Un itinerario breve funzionerà al meglio se si scelgono massimo due differenti zone per gli alloggi, idealmente una zona comoda all’arrivo e una zona più interna. Le prime notti in area Kuta, Seminyak o Sanur aiutano a non complicarsi la vita appena atterrati, soprattutto se il volo è lungo e l’arrivo è stancante. In queste zone si vive la Bali più festaiola e internazionale, con ritmi molto diversi dal resto dell’isola.

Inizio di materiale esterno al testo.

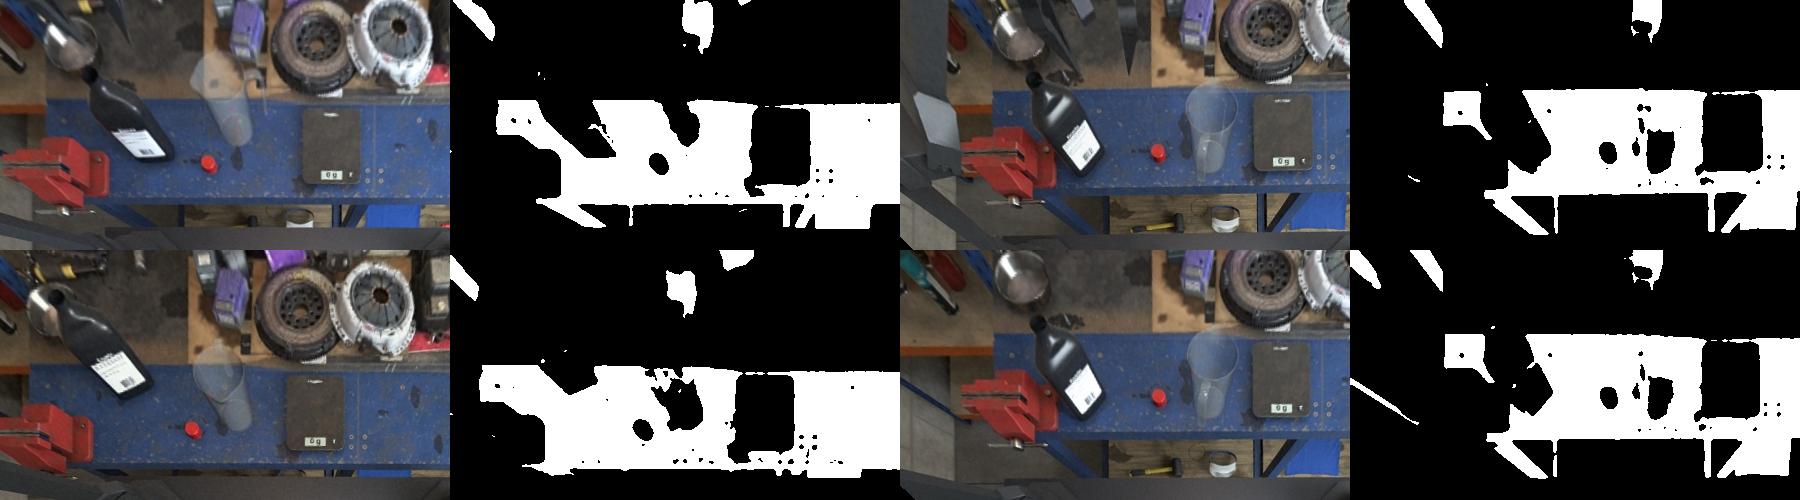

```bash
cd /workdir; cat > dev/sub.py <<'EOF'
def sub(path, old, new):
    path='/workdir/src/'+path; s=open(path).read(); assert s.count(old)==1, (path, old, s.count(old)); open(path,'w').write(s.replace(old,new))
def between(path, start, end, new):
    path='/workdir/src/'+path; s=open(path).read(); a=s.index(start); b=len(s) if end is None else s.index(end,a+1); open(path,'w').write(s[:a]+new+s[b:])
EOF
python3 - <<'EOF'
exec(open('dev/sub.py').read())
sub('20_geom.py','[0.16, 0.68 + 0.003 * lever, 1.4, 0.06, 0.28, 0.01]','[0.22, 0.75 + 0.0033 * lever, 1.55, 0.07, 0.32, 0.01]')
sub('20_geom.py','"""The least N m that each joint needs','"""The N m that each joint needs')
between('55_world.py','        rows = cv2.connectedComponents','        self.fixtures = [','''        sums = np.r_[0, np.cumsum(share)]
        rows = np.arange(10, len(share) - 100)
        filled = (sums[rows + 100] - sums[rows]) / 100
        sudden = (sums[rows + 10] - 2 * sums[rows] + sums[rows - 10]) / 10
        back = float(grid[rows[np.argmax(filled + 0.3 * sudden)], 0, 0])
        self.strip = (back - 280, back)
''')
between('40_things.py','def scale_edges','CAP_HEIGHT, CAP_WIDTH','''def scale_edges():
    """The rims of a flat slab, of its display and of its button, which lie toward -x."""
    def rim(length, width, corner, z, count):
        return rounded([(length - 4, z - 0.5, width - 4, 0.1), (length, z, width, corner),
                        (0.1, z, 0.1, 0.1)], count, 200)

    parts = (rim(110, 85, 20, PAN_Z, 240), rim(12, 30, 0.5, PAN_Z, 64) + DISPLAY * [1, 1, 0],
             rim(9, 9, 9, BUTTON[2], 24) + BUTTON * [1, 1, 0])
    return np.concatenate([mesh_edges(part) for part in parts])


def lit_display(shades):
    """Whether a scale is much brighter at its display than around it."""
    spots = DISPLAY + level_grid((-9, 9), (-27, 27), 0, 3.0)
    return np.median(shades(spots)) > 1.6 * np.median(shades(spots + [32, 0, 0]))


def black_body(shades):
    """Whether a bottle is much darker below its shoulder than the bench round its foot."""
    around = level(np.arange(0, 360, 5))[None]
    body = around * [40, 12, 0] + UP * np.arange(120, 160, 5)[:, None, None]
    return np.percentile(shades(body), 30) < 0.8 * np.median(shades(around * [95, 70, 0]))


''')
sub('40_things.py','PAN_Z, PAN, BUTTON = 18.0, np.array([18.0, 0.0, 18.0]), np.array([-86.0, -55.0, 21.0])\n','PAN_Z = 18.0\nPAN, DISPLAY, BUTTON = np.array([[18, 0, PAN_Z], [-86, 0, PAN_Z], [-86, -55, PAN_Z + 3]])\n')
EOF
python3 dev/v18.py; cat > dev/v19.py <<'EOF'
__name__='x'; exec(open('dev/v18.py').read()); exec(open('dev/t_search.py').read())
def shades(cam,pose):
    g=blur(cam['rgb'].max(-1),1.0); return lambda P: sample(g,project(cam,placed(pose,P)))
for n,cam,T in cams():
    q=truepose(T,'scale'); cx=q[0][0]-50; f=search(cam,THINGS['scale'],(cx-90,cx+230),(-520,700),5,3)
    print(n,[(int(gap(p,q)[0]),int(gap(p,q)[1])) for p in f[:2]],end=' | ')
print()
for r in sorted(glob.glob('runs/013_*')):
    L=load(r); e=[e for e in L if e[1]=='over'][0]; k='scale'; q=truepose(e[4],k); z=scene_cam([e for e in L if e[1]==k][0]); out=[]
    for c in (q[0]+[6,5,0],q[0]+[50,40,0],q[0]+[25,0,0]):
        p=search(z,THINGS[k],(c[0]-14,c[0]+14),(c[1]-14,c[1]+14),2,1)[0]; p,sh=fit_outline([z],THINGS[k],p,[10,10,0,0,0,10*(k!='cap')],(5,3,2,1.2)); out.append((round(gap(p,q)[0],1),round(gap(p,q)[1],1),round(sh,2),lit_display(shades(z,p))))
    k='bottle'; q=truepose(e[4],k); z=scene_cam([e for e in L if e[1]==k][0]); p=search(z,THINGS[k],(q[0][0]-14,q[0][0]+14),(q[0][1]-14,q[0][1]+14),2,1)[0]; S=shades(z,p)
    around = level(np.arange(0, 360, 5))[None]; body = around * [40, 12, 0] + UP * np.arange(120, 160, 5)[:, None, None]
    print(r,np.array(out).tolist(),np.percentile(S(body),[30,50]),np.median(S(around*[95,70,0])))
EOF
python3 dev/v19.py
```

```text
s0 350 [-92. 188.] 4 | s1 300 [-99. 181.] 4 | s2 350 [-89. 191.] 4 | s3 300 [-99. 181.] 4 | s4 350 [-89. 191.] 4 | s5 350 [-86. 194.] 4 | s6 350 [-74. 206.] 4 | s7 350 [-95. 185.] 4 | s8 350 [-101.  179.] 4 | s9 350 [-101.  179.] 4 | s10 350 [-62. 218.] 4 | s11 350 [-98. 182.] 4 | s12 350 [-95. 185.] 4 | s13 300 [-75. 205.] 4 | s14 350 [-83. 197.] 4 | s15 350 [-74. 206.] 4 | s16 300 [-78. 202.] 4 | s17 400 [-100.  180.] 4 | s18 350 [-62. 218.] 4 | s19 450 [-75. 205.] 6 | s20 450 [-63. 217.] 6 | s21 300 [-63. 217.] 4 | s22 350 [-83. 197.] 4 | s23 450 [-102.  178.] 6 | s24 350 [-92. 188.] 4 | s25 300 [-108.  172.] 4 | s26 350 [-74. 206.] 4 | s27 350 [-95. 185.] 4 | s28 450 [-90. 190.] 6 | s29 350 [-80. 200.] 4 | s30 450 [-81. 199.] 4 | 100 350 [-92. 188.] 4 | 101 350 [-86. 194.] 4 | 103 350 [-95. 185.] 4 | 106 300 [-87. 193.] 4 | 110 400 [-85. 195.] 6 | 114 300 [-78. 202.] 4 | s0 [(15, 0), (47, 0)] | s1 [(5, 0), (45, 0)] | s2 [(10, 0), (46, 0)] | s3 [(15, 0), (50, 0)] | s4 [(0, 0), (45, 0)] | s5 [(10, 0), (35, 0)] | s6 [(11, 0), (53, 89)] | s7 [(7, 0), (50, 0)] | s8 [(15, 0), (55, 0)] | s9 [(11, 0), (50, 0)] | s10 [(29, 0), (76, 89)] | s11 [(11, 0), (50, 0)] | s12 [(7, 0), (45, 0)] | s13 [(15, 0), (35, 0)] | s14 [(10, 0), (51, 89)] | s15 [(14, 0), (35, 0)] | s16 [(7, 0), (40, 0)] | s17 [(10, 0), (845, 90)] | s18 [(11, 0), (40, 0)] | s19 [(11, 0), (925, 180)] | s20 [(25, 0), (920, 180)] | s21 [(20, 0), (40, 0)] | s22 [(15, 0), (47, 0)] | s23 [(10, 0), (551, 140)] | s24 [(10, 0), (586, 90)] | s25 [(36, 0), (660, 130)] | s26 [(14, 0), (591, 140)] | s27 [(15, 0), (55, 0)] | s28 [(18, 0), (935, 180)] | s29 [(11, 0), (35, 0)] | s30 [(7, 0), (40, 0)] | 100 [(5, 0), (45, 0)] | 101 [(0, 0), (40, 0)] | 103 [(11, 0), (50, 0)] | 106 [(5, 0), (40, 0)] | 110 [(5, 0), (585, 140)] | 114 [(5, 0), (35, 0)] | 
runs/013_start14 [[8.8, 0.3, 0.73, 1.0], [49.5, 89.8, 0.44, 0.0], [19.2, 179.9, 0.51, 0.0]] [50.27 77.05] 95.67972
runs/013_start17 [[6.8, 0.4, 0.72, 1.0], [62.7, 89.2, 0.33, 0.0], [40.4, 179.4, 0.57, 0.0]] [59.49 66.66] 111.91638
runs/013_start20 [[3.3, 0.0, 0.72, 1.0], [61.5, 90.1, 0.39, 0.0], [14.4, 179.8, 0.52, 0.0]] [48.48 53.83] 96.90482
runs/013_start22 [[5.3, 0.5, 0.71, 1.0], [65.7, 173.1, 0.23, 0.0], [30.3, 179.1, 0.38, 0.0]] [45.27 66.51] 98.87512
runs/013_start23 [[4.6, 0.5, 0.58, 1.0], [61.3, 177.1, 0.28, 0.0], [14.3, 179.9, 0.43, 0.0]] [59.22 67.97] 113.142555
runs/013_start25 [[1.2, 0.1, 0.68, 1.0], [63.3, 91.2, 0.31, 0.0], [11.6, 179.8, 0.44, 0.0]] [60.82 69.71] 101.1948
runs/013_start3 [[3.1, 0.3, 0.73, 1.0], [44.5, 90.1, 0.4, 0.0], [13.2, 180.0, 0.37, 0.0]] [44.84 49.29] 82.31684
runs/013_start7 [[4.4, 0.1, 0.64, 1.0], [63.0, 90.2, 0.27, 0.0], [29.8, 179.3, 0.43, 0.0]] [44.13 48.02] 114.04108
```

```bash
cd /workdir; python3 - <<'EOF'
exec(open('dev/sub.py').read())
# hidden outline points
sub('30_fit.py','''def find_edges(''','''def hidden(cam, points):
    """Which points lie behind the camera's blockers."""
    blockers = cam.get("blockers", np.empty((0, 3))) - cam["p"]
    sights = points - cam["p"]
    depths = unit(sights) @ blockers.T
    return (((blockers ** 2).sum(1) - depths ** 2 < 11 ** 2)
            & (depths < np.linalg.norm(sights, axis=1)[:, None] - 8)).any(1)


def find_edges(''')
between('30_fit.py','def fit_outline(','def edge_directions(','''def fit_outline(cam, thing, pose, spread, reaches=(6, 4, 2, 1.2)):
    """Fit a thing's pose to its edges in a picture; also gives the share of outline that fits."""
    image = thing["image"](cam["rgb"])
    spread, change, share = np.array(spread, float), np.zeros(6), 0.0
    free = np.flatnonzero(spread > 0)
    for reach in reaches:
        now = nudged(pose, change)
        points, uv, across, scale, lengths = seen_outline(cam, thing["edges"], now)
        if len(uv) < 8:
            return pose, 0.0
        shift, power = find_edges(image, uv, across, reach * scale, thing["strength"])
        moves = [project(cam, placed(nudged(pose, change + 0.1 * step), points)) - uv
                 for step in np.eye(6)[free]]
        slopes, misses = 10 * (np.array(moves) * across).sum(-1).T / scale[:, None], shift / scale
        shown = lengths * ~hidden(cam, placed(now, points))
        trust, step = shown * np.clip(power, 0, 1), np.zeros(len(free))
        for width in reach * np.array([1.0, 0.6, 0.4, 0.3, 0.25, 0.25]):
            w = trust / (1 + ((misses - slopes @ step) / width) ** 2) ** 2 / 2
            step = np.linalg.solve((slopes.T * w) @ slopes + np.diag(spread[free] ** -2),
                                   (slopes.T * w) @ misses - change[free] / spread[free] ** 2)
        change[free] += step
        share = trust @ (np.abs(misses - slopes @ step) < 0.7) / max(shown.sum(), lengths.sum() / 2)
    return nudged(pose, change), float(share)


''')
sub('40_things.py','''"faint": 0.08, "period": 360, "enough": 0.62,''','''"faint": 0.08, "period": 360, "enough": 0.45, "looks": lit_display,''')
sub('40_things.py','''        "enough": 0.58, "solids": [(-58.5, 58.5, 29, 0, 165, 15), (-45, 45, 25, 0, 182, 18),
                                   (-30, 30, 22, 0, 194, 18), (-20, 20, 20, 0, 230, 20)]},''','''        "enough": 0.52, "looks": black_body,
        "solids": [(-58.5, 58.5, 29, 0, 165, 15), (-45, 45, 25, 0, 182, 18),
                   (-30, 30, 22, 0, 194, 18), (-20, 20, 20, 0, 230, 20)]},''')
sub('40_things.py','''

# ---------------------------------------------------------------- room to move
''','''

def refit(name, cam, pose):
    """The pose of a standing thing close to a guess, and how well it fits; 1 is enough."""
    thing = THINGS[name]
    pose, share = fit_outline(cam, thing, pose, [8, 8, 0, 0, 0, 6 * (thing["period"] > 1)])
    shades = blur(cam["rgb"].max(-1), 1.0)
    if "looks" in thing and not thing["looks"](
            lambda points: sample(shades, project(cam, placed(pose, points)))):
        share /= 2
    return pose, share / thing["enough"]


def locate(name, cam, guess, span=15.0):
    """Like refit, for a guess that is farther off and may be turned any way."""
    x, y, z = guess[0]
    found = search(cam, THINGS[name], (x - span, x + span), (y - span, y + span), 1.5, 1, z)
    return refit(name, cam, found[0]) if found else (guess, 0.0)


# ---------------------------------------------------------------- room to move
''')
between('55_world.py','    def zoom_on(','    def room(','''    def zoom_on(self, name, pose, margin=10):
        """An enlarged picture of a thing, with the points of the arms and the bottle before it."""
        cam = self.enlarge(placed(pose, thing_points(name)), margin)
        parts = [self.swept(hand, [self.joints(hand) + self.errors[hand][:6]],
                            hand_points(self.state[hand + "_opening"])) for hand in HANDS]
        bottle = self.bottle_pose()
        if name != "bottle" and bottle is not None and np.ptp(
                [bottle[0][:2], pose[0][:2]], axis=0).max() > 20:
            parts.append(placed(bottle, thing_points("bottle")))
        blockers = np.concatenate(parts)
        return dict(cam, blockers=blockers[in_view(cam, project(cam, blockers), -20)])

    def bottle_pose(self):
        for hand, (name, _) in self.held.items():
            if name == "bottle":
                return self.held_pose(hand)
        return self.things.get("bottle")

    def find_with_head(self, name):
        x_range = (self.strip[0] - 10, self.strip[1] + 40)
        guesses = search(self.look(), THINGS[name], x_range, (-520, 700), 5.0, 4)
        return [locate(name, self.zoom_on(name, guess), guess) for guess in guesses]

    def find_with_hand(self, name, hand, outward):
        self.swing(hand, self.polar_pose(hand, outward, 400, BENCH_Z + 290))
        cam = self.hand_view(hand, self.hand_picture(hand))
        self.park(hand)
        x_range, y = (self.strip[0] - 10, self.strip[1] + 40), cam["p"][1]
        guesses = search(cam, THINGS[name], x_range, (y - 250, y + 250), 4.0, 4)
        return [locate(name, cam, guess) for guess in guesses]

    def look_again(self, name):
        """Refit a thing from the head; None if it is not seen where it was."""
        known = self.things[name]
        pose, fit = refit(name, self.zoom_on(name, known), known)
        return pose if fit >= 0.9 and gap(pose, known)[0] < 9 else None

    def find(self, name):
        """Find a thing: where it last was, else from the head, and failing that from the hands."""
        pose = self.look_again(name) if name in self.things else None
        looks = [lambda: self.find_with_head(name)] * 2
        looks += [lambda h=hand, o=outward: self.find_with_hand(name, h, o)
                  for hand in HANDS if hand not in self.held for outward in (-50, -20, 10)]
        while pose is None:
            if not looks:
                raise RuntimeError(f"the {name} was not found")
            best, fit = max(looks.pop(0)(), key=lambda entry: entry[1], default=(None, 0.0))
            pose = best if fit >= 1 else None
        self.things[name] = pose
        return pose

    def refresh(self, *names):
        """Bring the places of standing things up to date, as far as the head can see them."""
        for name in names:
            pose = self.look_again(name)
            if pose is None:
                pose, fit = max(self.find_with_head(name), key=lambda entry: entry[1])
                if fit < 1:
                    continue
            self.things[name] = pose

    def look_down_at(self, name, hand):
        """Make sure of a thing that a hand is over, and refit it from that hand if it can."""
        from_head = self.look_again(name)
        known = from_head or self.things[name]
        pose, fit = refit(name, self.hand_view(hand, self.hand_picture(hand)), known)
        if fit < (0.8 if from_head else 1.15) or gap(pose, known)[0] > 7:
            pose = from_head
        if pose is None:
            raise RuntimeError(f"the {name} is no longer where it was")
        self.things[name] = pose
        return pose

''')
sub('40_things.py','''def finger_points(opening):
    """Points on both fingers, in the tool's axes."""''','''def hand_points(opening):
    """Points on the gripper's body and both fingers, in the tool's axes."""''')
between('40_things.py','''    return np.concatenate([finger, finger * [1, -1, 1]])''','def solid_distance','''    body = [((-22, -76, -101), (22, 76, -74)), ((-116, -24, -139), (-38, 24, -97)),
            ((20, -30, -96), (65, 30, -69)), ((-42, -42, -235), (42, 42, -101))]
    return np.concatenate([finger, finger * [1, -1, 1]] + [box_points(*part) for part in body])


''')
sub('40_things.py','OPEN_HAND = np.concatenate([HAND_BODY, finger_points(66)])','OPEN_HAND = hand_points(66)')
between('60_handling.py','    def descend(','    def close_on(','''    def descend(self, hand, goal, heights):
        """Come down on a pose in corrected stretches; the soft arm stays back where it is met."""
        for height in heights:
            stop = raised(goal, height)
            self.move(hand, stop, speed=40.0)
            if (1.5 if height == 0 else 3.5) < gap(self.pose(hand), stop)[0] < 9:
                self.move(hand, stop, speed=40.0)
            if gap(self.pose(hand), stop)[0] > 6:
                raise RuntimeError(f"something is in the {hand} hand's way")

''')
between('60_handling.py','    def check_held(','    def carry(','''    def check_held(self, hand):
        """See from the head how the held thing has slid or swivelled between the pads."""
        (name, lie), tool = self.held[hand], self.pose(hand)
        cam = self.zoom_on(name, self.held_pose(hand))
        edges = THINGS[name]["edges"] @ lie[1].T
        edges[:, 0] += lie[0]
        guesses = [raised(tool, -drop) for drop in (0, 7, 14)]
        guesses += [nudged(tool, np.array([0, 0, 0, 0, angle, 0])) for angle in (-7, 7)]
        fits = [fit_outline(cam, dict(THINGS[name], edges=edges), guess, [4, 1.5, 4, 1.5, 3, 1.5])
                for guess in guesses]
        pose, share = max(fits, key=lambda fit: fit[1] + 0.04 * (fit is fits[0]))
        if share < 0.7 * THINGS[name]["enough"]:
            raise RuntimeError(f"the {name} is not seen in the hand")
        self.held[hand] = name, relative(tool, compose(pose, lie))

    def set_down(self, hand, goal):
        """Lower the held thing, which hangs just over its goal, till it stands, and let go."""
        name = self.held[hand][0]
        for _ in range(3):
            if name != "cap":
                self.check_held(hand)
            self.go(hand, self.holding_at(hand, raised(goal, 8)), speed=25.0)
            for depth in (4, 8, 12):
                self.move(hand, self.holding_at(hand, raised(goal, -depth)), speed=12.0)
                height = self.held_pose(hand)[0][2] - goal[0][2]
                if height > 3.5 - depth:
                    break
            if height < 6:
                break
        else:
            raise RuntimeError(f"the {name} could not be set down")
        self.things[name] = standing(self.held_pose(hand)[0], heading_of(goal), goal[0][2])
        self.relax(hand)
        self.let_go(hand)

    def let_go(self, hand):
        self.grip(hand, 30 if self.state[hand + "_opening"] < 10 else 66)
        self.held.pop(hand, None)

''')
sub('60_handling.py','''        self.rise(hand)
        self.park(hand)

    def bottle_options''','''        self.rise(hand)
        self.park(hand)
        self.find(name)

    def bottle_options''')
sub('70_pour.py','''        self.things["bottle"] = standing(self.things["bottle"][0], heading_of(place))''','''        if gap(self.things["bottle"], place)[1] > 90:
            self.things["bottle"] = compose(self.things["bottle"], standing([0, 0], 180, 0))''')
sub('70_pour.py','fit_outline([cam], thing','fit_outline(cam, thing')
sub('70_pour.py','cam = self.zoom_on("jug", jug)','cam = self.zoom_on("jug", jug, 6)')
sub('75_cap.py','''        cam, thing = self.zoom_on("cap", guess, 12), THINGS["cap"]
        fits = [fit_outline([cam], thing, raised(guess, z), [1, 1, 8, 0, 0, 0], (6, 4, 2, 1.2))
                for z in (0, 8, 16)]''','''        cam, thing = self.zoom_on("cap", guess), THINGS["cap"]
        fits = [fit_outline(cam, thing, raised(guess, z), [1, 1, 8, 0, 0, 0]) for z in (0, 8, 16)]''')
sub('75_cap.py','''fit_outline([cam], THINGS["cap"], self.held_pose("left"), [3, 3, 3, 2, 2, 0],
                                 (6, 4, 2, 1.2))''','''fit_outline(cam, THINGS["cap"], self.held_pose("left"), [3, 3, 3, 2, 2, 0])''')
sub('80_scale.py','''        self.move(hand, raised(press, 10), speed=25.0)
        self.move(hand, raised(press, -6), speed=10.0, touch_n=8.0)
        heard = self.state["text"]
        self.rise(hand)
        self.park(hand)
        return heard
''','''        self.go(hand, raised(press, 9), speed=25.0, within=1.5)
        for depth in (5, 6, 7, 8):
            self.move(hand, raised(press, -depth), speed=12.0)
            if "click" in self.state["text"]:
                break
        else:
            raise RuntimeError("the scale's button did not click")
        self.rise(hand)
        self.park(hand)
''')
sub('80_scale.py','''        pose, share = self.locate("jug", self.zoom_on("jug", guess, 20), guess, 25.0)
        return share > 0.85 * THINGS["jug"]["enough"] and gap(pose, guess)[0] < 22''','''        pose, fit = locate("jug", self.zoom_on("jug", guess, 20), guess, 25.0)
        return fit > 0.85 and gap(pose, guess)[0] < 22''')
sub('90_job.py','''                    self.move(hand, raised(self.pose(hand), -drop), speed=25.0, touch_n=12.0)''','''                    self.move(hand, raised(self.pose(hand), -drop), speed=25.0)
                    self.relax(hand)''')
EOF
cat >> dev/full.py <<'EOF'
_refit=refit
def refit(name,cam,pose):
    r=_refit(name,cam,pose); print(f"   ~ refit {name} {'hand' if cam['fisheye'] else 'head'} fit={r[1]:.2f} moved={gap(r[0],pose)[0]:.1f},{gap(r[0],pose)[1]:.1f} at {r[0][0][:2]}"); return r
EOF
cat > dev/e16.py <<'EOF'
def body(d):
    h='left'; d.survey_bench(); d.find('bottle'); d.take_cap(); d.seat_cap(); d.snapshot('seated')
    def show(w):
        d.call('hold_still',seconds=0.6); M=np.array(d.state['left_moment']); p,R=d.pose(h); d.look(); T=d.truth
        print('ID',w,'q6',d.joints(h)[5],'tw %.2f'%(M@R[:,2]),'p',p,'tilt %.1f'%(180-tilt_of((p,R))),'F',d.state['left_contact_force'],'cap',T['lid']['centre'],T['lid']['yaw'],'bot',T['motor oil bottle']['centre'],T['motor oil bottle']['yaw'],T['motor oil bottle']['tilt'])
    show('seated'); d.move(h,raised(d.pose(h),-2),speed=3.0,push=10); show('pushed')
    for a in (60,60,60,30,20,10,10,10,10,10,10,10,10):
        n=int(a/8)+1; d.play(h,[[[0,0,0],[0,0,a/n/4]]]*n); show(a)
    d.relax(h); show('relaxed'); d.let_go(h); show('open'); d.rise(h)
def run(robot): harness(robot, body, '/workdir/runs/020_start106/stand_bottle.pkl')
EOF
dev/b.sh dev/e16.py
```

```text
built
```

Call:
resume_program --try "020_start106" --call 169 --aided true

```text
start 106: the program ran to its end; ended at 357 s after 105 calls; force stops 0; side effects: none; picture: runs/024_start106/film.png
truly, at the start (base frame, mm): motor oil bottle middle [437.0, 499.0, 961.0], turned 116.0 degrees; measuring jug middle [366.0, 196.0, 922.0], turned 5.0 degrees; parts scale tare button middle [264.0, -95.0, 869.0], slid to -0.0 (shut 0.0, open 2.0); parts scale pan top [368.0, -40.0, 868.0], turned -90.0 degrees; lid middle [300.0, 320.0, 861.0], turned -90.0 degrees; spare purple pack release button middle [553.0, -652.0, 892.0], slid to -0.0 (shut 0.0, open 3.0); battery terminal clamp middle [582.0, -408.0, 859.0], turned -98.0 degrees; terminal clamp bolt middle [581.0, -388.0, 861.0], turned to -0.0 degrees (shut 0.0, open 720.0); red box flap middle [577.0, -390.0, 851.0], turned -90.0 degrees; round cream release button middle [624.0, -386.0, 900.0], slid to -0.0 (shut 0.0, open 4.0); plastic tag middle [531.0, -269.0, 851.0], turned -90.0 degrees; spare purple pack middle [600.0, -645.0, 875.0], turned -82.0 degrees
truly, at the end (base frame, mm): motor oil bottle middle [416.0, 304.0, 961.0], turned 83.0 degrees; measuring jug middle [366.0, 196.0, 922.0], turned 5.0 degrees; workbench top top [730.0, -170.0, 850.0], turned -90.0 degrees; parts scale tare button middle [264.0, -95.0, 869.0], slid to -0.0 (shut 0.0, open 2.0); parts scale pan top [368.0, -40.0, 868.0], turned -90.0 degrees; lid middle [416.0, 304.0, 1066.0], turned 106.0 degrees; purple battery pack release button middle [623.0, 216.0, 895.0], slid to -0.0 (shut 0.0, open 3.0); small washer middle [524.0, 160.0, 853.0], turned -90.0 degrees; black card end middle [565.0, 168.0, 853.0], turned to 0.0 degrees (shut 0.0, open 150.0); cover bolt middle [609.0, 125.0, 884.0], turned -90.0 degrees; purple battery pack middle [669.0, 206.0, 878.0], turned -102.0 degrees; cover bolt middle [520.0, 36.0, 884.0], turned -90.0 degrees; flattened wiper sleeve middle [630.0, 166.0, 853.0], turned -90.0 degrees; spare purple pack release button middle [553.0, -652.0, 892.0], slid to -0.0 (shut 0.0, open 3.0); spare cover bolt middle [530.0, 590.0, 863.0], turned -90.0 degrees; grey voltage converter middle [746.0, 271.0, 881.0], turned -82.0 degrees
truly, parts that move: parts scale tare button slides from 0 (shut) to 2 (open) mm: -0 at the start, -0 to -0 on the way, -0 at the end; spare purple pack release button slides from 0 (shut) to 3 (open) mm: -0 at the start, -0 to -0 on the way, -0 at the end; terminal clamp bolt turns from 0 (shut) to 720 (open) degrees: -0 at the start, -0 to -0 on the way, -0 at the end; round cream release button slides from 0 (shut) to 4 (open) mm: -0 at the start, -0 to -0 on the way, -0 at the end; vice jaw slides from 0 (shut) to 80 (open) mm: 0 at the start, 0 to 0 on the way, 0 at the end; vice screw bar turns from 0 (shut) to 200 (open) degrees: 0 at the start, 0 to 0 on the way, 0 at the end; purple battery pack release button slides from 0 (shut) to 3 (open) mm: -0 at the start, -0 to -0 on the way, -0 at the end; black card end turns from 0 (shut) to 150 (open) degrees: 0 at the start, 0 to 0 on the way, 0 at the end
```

Poi conviene spostarsi internamente, magari verso Ubud per concentrare natura, cultura e la vera atmosfera balinese in pochi giorni, tenendo presente che Ubud stessa richiede una gestione dei tempi differente e non è “un punto sulla mappa” che si visita in un pomeriggio.

Se poi l’idea è includere Nusa Penida, in 4-5 giorni diventa una scelta che va ponderata bene perché, come abbiamo scritto nel nostro approfondimento, richiede energie e tempo. La giornata infatti sarà molto piena tra la sveglia presto per salire sul primo traghetto in modo di raggiungere l’isola alle prime ore del mattino (con poca folla), il trasferimento in barca con un mare che può essere mosso, il noleggio dello scooter e gli spostamenti interni sotto il sole. Una visita a Nusa Penida può avere senso solo se si è disposti a rinunciare ad altre zone e a non pretendere un itinerario pieno. In alternativa, in pochi giorni a Bali spesso è più soddisfacente vivere bene due aree, piuttosto che inserire tre o quattro tappe e passare metà del tempo in strada.

Ci sentiamo invece di sconsigliare l’inserimento di Lombok nel caso in cui i giorni a disposizione siano solo 4 o 5. Solo il trasferimento che impiega dalle 2 alle 3h a seconda della tipologia di barca scelta rende necessario spendere almeno 2 notti sull’isola.

2. Sette giorni a Bali: itinerario bilanciato per una prima volta senza correre

Bali in 7 giorni è la durata che in molti casi si rivela ideale, perché consente di bilanciare esperienze diverse senza trasformare l’itinerario in una corsa. Quando si valuta quanti giorni a Bali dedicare al primo viaggio, 7 sono quelli che permettono di cambiare due o tre alloggi (e quindi zone) con un minimo di respiro, inserendo anche un paio di giornate più rilassanti.

Un classico itinerario è partire con una prima base comoda vicino al mare e ai servizi per poi spostarsi a Ubud, e infine scegliere un’area per chiudere con relax assoluto, per esempio Uluwatu per le spiagge e i tramonti, oppure una zona più tranquilla se si vuole evitare le aree più turistiche. In un itinerario Bali 7 giorni il punto non è solo ciò che si vede, ma sopratutto il modo in cui si vive il viaggio. Se si cambia hotel ogni due notti, il viaggio diventa più stressante e faticoso allontanandosi da quella che deve essere il mood di vivere l’isola.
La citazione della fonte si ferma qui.